Q: What if patients don’t transition to the new surgeon?
Earn-out structures or phased handovers can link payouts to patient retention, aligning incentives between senior and junior surgeons.
Q: Can succession fail completely?
Yes. Disputes over valuation, personality conflicts, or financing failures can derail transitions. Backup plans — including external sale or merger — should always be considered.
Q: What if the practice is named after the senior surgeon?
Rebranding may be necessary for long-term stability. Co-branding (e.g., “Smith & Lee Plastic Surgery”) during transition can help transfer patient loyalty.
Q: Can junior surgeons be given equity but not leadership roles?
Yes. Non-voting or limited-voting equity can provide financial upside while leaving leadership with senior partners until the junior gains more experience.
Q: What if one surgeon wants to expand aggressively into non-surgical ventures while others want to focus on surgery?
Clear agreements must define how side businesses are handled — whether they belong to the practice or remain personal ventures.
Q: How do generational differences affect ownership models?
Younger surgeons may emphasize marketing, branding, and digital strategies, while seniors may value reputation and referrals. Succession plans should balance both approaches.
Q: Can succession planning incorporate legacy or philanthropy?
Yes. Some surgeons allocate part of their buy-out proceeds to scholarships, foundations, or community projects, ensuring their legacy continues beyond clinical practice.

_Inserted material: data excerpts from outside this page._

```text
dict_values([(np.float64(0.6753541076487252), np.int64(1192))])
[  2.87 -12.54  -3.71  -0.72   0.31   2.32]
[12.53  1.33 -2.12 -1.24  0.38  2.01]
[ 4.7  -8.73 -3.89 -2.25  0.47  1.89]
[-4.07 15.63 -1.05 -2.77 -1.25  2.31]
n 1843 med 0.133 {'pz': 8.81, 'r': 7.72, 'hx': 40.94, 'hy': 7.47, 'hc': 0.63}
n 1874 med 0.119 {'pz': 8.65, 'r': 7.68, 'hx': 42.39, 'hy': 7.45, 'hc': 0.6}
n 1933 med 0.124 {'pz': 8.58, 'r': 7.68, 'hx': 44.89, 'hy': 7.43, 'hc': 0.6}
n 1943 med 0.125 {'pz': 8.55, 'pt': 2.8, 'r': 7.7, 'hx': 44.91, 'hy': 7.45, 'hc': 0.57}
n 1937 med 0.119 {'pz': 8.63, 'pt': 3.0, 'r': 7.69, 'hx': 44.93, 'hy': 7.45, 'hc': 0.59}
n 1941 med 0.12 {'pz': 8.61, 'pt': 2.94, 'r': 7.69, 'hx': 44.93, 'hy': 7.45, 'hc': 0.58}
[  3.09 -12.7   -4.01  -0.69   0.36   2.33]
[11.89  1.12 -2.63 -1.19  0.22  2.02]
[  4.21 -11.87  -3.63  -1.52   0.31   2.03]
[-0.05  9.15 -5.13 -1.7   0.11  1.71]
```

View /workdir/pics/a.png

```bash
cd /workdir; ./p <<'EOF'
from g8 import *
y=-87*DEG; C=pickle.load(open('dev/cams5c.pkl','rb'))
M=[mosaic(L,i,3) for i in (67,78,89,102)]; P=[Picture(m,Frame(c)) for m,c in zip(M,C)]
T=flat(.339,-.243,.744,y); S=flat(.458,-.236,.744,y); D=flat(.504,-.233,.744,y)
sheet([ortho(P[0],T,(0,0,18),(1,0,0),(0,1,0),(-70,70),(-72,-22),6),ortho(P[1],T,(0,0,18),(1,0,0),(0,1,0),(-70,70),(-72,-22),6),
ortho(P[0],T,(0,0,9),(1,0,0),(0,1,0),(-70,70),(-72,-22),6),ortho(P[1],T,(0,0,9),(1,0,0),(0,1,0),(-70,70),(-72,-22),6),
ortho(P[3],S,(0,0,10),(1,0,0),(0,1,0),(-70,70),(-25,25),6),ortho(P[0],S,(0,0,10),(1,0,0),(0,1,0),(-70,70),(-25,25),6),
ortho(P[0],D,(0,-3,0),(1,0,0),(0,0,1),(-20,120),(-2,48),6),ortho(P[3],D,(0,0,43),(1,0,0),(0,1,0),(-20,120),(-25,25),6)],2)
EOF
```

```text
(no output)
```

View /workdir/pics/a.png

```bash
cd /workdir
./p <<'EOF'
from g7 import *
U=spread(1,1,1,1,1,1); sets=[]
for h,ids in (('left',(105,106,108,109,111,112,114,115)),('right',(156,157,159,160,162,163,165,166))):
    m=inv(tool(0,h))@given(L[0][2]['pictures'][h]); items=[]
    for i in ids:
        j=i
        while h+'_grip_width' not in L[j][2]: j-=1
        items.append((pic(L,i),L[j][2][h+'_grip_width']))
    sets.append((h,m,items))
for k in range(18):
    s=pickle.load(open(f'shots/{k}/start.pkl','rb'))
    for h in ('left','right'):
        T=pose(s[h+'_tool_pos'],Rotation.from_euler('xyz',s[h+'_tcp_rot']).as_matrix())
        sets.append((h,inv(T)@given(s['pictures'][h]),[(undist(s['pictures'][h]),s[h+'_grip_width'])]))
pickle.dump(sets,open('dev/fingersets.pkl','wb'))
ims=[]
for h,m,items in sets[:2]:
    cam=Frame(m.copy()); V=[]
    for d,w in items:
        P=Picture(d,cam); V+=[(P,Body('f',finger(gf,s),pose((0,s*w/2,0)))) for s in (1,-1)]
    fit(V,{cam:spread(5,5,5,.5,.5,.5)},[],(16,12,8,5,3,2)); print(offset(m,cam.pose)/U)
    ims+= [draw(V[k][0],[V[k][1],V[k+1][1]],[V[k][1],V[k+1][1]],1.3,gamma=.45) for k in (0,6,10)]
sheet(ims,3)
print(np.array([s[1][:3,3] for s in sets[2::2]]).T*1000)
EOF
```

Q: How are digital assets like websites, patient email lists, and social media valued?
They are increasingly considered part of goodwill. Independent valuation should include analytics, search rankings, and online engagement metrics.
Q: Who owns the patient database during equity transfer?
The practice owns patient records, but agreements must comply with HIPAA. Transfers should be carefully structured to protect patient privacy.
Q: What if the new surgeon wants to overhaul the website and branding immediately?
A staged approach is often safer. Abrupt changes can harm SEO rankings and disrupt patient trust. Joint branding during the transition is usually best.
Choosing the right equity and ownership model is not simply a legal or financial exercise. It is a strategic decision that influences the culture, performance, and legacy of a plastic surgery practice. Models that work well for one clinic may not fit another, and the right solution often depends on the personalities, ambitions, and financial circumstances of the surgeons involved.
The most successful practices are those that plan succession early, define clear agreements, and update those agreements as circumstances and regulations change. Transparency around valuation, profit distribution, and governance helps avoid disputes and ensures a smooth transition from one generation of surgeons to the next.
Ultimately, equity transfer is about more than money—it is about continuity of care, stability for staff, and preserving the hard-won reputation of a practice. By carefully considering the available models and seeking advice from experienced legal, tax, and practice management professionals, surgeons can create ownership structures that protect their business, reward their efforts, and secure the future of their practice.
Disclaimer: This article is for educational purposes only. It is not legal advice. Each state, country, and jurisdiction has its own healthcare and corporate laws. Always seek independent legal, tax, and financial advice before entering into any ownership changes or equity transfer arrangements.